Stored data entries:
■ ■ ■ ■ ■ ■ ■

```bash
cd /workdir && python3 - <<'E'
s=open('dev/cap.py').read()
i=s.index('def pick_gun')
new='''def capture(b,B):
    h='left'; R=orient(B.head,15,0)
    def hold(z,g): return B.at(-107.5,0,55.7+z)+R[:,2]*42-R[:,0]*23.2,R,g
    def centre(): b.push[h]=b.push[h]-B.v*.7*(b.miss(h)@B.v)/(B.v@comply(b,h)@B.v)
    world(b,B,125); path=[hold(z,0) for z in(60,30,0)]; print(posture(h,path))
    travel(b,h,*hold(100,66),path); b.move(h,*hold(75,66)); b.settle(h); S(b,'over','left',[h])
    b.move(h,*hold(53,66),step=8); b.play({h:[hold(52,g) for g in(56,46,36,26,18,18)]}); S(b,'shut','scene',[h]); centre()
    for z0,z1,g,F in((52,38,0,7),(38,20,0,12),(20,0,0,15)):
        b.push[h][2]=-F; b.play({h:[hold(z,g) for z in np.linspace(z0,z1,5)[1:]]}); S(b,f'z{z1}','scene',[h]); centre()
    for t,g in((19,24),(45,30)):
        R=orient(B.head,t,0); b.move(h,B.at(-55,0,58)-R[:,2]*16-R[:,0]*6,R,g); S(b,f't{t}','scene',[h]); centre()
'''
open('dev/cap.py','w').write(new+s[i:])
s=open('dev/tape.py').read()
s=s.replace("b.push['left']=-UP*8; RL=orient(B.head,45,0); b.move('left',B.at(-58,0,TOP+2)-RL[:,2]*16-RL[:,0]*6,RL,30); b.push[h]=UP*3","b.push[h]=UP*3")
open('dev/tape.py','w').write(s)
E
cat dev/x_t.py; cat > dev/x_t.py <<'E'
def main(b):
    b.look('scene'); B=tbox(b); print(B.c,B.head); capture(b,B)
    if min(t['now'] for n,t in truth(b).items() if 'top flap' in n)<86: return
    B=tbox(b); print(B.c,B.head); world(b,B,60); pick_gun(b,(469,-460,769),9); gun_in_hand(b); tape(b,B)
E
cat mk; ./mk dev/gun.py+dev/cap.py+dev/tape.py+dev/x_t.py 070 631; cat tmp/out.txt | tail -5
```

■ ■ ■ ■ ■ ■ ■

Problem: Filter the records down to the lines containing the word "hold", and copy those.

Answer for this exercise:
    def hold(z,g): return B.at(-107.5,0,55.7+z)+R[:,2]*42-R[:,0]*23.2,R,g
    world(b,B,125); path=[hold(z,0) for z in(60,30,0)]; print(posture(h,path))
    travel(b,h,*hold(100,66),path); b.move(h,*hold(75,66)); b.settle(h); S(b,'over','left',[h])
    b.move(h,*hold(53,66),step=8); b.play({h:[hold(52,g) for g in(56,46,36,26,18,18)]}); S(b,'shut','scene',[h]); centre()
        b.push[h][2]=-F; b.play({h:[hold(z,g) for z in np.linspace(z0,z1,5)[1:]]}); S(b,f'z{z1}','scene',[h]); centre()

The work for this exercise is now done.